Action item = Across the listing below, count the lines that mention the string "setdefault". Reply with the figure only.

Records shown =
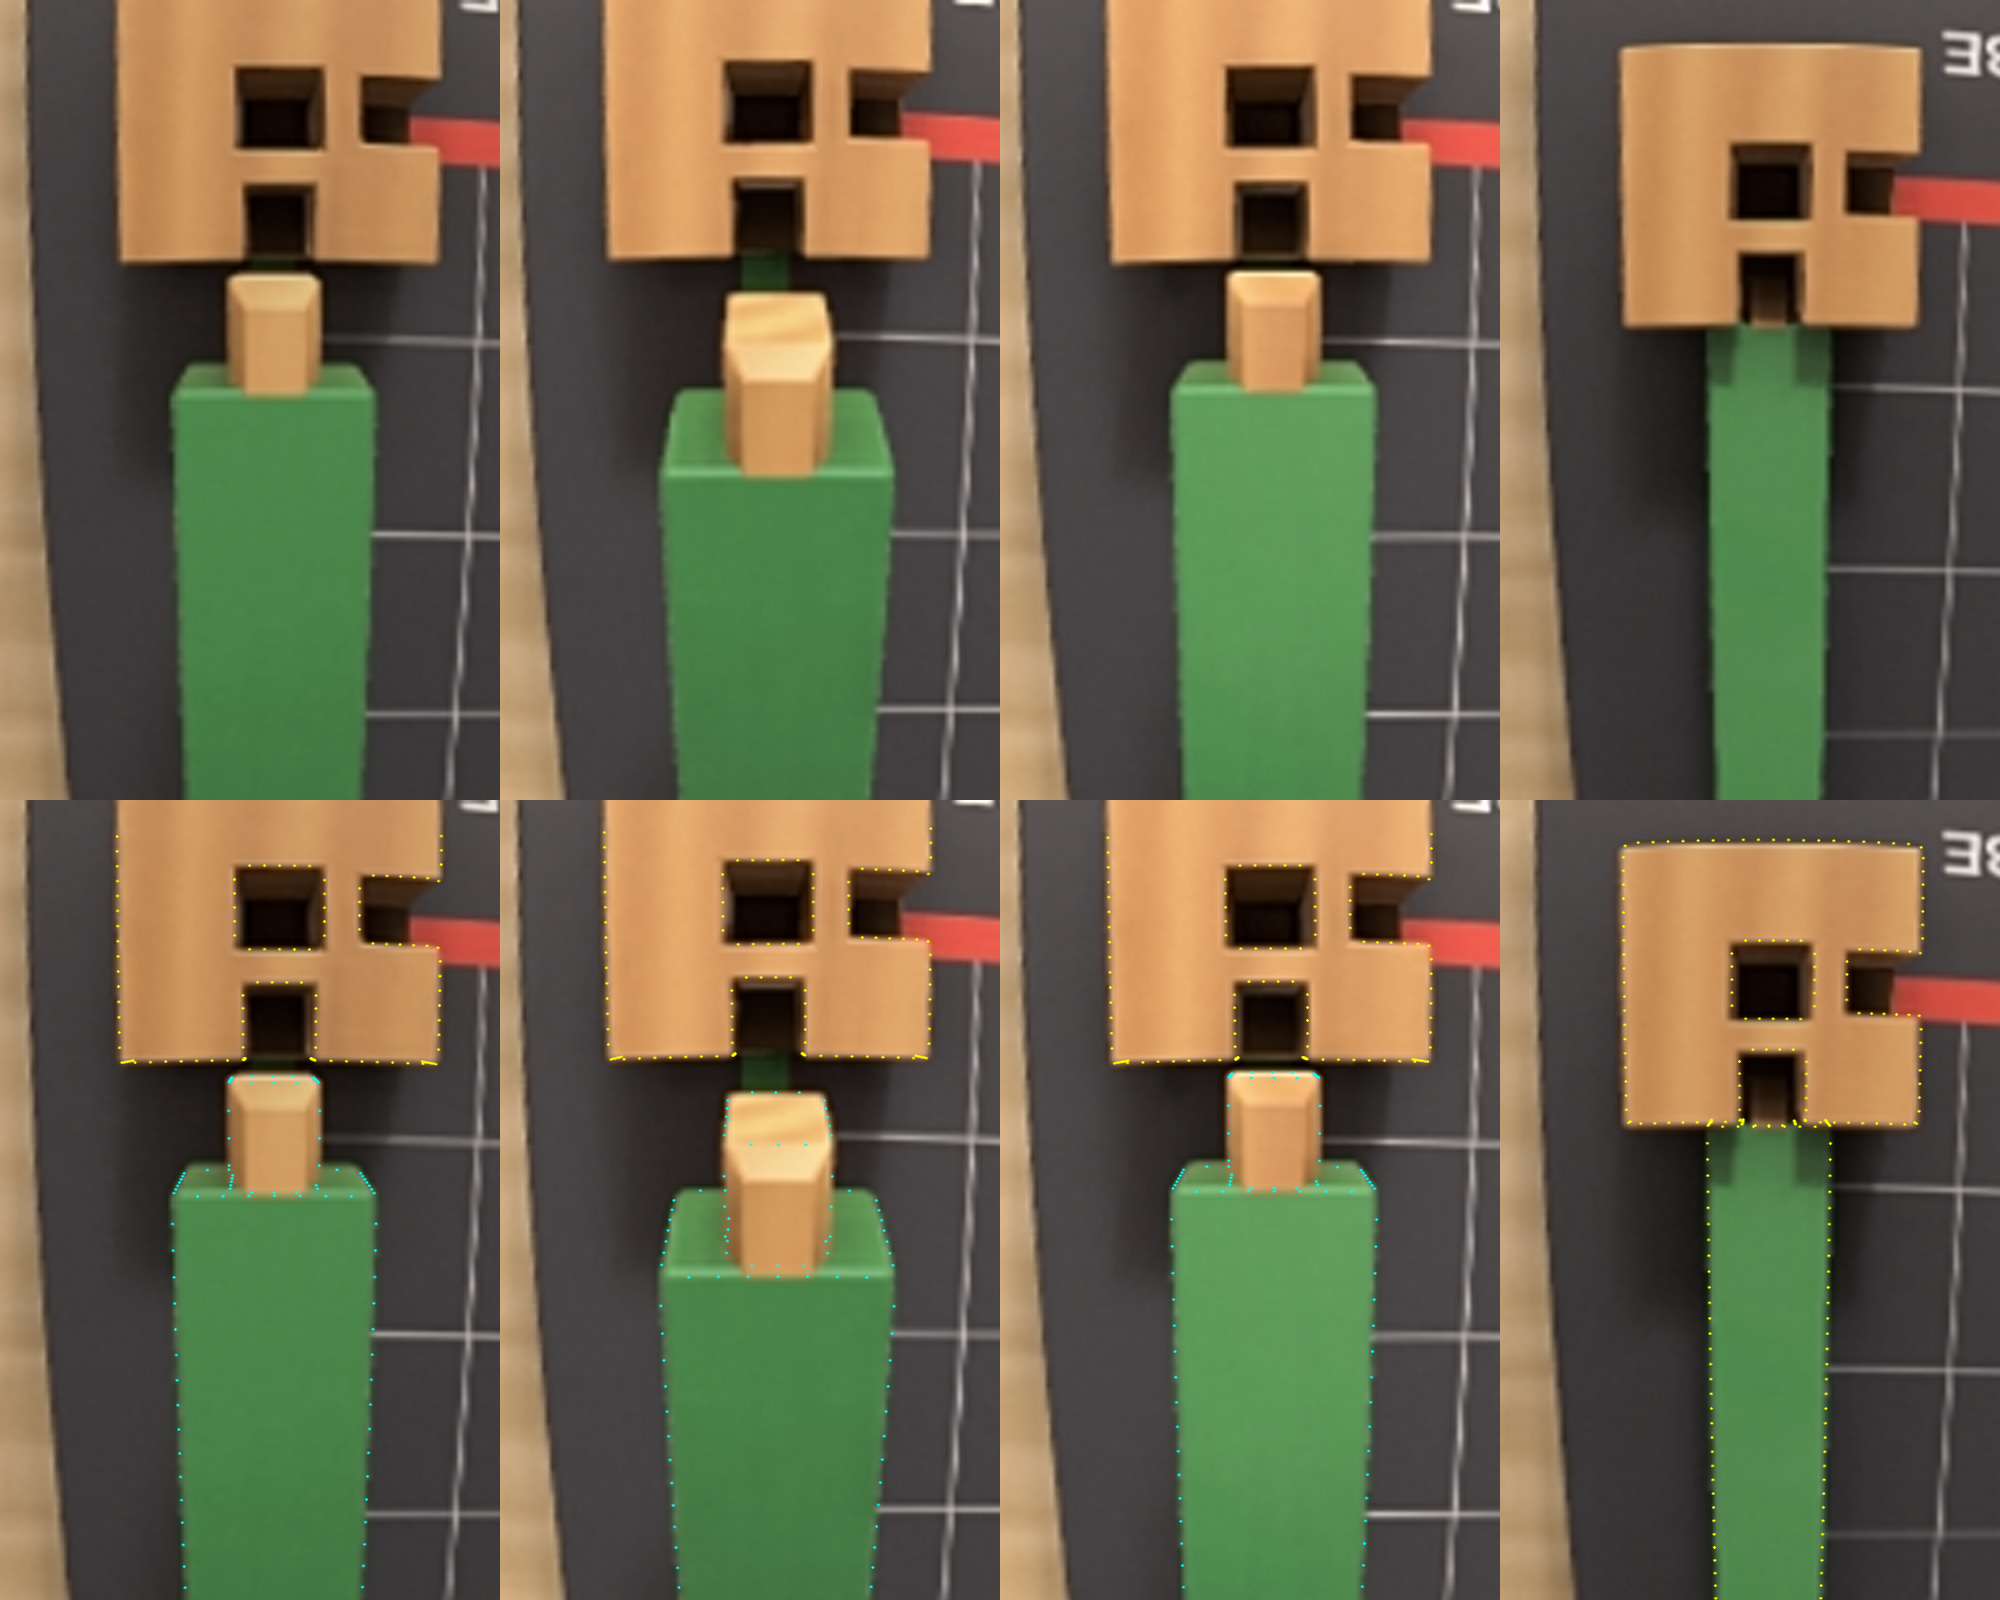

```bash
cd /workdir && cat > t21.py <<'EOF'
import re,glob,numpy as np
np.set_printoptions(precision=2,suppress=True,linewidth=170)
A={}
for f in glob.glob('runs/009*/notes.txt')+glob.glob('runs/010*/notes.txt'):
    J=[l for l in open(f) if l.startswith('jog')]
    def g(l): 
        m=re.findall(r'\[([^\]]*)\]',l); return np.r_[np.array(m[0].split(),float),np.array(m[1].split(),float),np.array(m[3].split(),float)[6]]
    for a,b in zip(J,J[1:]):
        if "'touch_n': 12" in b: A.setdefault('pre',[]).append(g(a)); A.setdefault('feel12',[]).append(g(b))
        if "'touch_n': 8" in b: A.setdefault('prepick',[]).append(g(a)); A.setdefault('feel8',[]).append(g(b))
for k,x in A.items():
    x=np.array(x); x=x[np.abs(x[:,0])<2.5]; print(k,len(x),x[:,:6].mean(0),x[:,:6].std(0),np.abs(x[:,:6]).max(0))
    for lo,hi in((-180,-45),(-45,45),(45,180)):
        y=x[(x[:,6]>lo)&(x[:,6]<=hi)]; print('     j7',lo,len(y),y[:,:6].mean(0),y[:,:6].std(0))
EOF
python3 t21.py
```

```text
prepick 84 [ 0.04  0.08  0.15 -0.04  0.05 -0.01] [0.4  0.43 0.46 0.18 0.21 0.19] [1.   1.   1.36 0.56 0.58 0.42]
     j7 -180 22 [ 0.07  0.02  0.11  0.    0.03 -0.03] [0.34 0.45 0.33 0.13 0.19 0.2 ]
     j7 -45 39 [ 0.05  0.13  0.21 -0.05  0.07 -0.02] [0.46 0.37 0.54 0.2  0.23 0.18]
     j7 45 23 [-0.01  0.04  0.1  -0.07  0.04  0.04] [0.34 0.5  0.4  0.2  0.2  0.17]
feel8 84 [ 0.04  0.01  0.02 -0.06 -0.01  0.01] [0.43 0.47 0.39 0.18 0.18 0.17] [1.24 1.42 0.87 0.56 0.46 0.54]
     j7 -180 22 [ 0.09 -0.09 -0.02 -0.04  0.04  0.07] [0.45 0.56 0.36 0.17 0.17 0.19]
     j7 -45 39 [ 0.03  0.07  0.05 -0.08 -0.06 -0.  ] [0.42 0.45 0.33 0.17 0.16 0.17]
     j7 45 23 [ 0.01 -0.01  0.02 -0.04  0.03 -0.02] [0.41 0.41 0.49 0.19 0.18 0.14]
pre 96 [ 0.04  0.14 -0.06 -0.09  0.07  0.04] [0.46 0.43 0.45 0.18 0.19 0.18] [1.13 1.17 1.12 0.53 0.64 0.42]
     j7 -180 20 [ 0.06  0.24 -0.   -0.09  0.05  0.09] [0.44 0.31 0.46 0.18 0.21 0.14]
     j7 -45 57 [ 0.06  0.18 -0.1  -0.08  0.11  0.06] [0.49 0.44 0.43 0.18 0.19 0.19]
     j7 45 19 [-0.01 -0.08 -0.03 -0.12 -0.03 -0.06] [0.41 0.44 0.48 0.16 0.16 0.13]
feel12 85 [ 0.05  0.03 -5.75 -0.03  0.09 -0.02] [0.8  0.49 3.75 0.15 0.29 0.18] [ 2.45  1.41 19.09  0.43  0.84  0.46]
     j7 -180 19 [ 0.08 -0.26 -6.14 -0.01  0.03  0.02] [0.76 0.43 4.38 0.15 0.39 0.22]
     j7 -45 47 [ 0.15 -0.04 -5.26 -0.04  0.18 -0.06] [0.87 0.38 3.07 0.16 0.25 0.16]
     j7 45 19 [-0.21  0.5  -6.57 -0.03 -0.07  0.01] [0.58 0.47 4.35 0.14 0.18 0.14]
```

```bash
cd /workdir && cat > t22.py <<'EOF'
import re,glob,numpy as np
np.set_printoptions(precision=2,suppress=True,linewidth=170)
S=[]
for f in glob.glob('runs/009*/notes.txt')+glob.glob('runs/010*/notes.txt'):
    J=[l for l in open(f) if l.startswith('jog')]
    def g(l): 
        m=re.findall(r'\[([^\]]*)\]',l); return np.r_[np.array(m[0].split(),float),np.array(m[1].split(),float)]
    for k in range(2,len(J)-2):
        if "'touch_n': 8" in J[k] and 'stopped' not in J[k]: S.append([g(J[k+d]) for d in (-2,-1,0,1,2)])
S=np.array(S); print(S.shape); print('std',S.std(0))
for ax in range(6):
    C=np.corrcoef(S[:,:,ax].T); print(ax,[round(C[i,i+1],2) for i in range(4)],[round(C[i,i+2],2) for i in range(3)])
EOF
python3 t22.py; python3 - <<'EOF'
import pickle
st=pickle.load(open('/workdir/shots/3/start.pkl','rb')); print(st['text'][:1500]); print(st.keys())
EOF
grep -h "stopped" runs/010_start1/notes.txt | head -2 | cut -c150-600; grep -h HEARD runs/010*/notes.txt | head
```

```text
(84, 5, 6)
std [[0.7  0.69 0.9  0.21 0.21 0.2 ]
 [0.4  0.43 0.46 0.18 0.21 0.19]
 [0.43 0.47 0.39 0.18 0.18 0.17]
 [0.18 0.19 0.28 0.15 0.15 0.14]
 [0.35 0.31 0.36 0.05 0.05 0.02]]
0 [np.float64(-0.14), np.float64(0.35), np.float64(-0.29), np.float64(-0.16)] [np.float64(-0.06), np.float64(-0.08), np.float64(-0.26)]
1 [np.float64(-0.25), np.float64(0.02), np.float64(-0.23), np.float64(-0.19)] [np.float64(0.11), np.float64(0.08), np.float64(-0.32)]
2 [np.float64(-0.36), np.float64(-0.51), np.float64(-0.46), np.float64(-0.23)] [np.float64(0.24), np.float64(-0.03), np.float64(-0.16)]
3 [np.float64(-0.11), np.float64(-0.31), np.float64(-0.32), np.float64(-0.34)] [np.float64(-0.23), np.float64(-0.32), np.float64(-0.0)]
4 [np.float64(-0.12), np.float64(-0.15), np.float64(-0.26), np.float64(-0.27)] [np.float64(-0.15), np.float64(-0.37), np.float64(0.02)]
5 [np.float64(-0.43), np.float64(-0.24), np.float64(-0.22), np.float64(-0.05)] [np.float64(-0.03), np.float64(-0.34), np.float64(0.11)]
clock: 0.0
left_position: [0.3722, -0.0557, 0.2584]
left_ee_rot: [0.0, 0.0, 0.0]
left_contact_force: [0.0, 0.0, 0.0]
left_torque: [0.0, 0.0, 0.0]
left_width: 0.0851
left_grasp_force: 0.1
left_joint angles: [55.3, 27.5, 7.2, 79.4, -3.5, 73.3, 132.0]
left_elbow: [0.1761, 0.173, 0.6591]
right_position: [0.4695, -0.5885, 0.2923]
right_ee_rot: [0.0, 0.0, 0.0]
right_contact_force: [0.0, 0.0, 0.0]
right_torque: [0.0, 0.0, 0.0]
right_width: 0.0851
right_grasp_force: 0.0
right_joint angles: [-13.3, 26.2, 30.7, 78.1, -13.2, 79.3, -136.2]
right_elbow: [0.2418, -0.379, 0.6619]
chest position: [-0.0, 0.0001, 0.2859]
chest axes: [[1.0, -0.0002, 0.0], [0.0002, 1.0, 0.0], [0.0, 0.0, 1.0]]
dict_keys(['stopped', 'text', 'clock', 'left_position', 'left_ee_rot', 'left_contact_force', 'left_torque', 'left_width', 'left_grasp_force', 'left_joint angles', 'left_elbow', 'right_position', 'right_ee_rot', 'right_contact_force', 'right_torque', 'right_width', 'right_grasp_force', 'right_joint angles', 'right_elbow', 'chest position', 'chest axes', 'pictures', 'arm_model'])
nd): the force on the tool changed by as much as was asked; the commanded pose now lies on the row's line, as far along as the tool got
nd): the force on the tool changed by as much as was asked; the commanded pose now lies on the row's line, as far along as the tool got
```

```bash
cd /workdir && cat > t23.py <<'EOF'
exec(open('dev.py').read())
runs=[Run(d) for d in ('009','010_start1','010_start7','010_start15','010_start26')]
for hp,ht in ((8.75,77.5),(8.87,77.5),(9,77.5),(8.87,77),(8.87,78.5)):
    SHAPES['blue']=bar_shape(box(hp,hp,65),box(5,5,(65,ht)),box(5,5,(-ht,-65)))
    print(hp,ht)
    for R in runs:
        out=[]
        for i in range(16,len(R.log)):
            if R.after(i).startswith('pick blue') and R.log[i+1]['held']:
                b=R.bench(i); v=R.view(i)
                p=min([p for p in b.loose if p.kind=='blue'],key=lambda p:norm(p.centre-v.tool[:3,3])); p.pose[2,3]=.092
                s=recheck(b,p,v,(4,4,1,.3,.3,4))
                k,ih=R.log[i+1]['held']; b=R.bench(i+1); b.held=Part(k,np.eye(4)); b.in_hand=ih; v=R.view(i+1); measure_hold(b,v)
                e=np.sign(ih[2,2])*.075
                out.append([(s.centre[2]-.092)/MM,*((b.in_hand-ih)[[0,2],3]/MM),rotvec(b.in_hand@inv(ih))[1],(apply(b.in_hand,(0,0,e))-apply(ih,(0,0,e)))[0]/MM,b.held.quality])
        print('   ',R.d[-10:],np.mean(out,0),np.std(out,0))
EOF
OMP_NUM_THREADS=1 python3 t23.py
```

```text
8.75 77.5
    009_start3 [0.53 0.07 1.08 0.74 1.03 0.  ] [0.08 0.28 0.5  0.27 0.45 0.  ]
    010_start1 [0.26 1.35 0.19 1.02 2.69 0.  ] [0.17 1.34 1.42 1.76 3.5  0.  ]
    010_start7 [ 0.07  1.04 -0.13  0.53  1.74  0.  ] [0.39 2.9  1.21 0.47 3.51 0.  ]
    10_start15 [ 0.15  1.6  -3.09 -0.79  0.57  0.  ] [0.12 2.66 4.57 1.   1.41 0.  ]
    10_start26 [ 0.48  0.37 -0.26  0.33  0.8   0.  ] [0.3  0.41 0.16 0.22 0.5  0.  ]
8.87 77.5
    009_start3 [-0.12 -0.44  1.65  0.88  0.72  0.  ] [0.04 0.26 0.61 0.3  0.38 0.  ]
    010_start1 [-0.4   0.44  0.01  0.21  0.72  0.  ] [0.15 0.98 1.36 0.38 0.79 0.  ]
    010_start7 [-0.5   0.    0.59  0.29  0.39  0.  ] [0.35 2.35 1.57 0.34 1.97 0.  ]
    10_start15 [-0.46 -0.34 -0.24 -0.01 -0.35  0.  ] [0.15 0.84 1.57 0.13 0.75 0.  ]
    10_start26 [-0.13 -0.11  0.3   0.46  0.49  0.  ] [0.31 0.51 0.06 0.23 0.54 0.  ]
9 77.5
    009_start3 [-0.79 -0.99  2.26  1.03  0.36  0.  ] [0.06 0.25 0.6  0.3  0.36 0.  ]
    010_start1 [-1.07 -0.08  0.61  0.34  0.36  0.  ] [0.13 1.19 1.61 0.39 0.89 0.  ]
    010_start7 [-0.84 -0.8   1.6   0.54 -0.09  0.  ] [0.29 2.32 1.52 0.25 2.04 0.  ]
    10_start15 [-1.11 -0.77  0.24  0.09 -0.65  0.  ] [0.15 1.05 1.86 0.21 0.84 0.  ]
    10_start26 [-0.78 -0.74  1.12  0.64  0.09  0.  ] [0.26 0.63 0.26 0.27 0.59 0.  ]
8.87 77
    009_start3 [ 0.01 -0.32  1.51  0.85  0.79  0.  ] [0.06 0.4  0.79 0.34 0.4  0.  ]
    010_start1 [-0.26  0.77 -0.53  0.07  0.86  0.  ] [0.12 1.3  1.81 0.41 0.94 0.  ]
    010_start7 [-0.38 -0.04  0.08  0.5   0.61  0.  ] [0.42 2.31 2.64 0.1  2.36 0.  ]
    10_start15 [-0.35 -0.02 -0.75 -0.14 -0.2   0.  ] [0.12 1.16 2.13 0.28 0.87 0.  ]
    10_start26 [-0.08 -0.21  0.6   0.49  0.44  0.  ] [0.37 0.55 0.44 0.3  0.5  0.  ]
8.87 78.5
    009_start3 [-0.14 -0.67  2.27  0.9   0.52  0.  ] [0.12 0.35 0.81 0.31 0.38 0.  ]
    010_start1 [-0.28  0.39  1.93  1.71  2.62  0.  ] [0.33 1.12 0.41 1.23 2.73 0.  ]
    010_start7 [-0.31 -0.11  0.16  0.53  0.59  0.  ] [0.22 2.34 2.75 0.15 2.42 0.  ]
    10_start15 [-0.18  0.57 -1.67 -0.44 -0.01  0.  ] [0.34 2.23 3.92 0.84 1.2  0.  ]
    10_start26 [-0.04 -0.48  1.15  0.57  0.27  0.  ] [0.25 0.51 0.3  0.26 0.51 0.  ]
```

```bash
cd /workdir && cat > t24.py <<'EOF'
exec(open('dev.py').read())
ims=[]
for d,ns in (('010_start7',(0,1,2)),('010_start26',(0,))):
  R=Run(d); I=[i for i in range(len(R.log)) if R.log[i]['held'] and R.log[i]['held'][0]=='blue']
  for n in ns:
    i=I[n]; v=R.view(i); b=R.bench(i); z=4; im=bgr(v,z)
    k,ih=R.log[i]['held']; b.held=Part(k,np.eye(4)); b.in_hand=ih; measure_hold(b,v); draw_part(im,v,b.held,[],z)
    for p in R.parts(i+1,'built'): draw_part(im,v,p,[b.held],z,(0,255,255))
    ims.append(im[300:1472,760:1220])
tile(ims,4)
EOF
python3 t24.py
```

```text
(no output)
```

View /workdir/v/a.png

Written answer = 2